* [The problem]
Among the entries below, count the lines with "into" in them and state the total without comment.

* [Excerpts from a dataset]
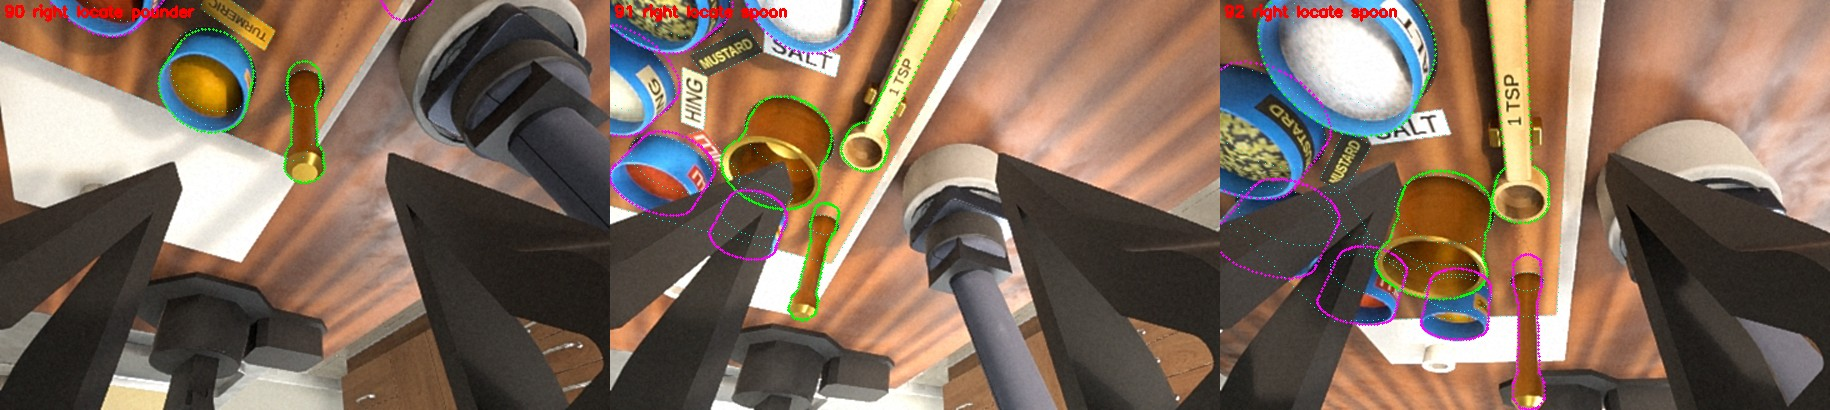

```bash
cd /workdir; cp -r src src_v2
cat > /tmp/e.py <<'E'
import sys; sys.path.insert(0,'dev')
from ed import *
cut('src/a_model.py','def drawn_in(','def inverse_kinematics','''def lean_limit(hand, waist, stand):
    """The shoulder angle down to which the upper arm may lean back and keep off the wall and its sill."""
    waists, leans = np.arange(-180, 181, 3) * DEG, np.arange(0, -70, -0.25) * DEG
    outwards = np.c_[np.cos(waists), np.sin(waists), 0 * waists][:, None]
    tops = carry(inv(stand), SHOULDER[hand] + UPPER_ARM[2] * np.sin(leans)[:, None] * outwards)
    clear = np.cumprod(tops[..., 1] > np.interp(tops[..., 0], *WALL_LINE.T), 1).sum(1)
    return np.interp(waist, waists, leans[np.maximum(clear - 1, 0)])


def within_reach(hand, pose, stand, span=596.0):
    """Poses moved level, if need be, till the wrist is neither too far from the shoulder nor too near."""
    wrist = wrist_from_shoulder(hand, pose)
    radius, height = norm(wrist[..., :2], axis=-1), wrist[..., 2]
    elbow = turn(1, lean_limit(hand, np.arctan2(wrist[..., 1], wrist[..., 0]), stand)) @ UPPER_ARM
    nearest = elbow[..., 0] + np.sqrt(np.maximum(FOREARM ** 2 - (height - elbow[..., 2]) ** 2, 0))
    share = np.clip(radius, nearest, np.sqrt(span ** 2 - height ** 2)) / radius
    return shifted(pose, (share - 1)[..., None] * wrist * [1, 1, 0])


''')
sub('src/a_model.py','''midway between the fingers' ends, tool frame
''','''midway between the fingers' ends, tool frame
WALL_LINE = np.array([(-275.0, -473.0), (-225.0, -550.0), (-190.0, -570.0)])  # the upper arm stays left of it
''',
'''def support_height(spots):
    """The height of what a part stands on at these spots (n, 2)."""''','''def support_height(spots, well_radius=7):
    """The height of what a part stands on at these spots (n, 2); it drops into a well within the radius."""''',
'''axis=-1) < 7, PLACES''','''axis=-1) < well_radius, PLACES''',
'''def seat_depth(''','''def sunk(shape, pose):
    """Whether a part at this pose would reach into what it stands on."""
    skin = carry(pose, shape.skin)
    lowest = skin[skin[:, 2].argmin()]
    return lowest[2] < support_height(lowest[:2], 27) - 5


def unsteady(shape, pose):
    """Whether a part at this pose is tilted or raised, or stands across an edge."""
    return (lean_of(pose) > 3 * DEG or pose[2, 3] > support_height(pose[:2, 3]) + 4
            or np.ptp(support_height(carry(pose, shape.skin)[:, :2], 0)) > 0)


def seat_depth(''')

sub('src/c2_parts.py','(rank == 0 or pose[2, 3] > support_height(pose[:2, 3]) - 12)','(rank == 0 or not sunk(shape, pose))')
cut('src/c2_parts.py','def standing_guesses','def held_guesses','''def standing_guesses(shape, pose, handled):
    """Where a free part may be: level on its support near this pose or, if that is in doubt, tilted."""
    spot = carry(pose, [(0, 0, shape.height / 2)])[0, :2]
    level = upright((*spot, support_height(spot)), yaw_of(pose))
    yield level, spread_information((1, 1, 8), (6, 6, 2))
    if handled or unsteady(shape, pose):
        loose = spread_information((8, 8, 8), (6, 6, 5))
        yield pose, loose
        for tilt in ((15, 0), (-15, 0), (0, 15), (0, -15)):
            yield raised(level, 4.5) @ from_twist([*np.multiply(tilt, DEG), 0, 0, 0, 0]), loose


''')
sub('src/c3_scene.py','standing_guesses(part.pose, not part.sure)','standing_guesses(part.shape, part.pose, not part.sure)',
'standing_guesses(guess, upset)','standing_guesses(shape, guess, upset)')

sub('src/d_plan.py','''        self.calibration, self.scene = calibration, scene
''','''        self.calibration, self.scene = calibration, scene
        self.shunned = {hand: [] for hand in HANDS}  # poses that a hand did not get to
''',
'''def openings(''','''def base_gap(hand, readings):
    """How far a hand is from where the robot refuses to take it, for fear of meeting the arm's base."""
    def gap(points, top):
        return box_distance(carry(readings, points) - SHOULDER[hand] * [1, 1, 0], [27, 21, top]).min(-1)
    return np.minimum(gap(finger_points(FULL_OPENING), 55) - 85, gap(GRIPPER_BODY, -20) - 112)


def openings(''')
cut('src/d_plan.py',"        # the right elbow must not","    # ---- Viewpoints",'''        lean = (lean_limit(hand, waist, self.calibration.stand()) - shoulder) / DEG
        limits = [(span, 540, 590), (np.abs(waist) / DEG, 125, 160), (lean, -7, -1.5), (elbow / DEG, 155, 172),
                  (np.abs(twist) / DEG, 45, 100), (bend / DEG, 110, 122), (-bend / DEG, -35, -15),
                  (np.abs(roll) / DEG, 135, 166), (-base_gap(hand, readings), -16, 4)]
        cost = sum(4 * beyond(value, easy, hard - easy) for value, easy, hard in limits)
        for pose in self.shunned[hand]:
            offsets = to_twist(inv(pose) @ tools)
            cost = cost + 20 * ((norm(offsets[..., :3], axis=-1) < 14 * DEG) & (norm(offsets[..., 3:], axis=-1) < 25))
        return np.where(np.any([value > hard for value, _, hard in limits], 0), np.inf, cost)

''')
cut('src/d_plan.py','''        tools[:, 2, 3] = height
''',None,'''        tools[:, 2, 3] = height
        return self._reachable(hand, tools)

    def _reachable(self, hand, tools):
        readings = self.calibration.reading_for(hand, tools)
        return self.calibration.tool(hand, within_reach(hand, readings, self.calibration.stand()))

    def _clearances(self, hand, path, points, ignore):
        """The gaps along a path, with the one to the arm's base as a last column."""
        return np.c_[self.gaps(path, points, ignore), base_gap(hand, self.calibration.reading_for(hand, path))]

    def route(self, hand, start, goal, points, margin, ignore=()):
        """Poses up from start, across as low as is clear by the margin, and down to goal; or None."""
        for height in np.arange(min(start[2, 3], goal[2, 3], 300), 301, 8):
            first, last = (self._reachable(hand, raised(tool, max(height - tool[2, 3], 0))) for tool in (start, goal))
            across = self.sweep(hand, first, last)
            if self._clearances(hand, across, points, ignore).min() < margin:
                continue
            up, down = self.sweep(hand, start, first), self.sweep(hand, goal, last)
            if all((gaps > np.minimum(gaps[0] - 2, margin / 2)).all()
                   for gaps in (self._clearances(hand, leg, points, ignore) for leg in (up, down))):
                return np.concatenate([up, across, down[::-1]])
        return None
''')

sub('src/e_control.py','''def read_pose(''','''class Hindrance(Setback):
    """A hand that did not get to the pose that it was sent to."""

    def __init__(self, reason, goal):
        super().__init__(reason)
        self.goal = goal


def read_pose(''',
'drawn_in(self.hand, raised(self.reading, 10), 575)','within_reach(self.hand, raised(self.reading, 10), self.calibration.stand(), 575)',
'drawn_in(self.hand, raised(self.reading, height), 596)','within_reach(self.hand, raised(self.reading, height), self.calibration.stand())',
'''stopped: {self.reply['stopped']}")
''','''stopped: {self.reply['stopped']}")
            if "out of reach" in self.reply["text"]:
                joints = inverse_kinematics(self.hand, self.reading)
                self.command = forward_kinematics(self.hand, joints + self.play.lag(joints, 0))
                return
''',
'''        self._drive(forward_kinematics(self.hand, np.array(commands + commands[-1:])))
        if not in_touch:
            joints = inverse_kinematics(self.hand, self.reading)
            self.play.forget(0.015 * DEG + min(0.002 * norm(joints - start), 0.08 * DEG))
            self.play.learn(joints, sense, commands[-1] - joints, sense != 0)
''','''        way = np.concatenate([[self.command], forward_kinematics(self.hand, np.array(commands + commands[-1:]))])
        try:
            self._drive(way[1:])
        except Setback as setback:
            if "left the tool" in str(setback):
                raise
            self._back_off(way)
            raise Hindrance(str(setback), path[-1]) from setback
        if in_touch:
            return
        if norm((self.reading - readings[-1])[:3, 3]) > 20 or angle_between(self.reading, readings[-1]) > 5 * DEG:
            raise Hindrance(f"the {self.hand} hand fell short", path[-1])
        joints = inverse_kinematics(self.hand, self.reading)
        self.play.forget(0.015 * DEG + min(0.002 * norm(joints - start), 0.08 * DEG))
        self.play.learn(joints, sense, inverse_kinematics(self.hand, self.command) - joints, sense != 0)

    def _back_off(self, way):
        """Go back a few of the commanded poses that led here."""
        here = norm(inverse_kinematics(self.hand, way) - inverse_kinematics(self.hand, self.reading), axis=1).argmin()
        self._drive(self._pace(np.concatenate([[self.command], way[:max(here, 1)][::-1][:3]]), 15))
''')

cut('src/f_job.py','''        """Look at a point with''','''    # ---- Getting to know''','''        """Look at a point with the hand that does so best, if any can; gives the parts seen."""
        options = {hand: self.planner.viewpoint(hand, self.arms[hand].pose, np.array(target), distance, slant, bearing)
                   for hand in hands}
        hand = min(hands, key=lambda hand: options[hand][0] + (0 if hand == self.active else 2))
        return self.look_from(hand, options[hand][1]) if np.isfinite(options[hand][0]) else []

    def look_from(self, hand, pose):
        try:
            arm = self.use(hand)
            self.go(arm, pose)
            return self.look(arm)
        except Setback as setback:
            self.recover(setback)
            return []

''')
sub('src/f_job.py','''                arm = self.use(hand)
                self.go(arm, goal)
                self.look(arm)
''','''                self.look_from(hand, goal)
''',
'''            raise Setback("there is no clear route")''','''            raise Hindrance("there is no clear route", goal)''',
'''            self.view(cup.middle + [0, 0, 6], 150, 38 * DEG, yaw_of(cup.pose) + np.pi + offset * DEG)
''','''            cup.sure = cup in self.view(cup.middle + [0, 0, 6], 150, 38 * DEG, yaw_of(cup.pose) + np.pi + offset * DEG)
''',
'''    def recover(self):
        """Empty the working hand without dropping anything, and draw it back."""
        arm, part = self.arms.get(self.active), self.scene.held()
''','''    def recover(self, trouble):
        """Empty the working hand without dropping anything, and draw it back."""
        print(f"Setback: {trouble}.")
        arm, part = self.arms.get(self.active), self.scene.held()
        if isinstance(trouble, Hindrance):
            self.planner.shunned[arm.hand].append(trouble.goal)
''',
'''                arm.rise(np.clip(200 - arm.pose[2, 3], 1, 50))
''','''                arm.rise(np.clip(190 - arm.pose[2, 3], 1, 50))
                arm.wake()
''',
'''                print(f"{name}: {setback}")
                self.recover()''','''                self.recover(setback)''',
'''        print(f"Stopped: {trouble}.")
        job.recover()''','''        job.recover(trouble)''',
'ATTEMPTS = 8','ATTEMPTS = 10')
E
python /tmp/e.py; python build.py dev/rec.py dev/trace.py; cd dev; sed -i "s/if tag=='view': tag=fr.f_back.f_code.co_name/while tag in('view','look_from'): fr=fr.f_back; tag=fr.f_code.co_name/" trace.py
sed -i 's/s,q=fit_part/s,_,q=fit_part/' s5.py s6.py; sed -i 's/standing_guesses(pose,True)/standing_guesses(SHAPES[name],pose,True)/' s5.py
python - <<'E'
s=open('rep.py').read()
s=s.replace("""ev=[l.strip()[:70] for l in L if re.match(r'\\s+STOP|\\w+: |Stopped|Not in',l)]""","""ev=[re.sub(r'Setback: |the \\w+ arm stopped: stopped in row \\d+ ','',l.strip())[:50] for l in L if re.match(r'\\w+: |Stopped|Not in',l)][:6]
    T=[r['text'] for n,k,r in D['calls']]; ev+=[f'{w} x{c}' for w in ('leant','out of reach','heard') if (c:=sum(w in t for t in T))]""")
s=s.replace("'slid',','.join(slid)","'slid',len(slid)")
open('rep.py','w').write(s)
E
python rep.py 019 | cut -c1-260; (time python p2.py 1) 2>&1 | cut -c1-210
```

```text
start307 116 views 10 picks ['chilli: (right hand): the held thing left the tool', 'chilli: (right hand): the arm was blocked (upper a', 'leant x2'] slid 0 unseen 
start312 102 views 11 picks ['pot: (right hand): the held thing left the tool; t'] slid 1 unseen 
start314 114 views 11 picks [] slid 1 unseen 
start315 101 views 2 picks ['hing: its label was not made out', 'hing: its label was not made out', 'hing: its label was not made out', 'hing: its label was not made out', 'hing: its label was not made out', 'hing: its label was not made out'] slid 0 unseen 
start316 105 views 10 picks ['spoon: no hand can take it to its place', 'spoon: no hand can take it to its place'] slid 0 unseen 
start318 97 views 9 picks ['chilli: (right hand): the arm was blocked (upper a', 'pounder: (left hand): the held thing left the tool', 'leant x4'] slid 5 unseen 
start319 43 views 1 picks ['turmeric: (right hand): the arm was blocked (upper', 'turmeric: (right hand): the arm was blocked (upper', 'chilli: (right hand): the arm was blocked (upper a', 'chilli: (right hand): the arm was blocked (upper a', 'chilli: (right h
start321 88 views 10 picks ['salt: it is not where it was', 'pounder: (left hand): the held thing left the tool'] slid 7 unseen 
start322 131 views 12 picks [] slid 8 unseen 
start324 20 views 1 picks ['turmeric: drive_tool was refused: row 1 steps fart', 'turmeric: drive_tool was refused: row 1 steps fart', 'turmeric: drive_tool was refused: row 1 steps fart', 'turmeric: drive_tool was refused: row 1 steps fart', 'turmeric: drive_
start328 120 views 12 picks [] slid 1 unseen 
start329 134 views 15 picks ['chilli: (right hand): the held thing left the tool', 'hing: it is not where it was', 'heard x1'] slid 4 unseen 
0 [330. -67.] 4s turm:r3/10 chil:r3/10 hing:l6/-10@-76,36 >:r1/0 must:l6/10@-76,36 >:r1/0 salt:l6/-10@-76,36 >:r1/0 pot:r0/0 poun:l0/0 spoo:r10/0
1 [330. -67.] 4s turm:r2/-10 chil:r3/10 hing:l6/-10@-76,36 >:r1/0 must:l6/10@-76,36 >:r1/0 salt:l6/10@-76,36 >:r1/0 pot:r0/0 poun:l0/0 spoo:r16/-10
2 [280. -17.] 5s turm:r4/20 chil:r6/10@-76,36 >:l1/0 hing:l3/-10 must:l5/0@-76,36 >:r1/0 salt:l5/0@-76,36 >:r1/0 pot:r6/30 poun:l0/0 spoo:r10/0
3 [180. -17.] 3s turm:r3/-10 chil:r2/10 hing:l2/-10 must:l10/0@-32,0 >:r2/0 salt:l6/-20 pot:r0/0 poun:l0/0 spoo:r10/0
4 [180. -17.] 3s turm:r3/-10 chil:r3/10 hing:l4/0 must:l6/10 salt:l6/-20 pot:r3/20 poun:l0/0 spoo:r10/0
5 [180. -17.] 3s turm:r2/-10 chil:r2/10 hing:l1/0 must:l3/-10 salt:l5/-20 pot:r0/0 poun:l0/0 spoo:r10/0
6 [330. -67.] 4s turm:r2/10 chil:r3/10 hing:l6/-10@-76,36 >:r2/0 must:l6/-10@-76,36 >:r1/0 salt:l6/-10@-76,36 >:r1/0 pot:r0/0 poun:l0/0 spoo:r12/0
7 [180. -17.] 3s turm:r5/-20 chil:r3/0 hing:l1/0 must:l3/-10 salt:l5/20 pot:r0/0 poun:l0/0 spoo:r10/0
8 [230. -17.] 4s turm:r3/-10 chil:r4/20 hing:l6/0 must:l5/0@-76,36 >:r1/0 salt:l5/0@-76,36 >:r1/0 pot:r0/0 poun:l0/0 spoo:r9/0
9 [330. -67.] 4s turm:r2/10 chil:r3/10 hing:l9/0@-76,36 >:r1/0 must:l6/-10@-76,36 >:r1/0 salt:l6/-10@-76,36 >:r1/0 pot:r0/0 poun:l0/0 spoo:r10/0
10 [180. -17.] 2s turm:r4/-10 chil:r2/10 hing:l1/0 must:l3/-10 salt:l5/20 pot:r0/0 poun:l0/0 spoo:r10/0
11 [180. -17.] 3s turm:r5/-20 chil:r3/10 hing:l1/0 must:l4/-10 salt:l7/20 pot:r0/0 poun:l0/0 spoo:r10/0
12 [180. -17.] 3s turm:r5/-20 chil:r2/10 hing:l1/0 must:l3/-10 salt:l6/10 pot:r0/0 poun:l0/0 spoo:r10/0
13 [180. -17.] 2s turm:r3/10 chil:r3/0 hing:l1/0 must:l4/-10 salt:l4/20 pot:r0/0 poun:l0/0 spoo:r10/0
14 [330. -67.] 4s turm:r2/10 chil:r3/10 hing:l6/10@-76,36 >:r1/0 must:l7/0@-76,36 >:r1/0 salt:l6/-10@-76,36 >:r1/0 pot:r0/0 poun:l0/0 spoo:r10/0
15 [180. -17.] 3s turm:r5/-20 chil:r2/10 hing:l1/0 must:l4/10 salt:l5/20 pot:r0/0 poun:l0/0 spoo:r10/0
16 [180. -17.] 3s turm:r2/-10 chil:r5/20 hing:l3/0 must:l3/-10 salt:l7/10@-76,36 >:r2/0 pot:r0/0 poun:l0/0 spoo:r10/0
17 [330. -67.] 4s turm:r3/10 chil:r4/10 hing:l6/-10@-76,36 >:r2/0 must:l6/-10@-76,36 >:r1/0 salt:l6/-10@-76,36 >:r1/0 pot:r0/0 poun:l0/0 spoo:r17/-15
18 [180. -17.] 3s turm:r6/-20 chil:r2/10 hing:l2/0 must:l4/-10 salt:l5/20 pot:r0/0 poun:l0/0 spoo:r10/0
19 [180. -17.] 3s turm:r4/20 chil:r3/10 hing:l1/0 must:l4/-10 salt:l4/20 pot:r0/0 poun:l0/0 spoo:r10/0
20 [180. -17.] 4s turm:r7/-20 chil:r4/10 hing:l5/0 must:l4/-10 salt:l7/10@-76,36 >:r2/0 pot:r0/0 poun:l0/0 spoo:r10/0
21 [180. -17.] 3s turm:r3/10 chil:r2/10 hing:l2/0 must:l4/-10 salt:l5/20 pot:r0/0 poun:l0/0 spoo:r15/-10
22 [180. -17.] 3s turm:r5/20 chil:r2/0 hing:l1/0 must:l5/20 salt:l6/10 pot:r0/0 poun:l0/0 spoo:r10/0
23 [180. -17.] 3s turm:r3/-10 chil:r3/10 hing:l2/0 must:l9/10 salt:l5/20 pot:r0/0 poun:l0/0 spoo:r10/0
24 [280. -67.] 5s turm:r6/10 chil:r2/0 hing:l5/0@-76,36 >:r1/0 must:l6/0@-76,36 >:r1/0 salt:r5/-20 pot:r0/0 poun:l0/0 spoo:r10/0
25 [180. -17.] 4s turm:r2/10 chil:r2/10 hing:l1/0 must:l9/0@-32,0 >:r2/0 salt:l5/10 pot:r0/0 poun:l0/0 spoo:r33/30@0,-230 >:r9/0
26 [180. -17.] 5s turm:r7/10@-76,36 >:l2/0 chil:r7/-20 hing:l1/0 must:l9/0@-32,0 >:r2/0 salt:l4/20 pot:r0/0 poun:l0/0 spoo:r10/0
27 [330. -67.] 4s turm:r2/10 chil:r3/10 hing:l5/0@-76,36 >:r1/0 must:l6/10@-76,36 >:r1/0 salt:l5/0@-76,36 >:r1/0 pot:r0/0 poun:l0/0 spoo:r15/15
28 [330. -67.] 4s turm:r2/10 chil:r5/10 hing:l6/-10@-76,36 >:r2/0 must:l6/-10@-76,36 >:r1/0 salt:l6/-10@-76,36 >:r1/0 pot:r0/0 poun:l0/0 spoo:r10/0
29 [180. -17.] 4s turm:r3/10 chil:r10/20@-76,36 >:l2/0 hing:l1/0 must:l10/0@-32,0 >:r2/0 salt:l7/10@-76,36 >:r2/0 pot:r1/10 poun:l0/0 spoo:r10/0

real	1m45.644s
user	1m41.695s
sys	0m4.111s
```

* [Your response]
2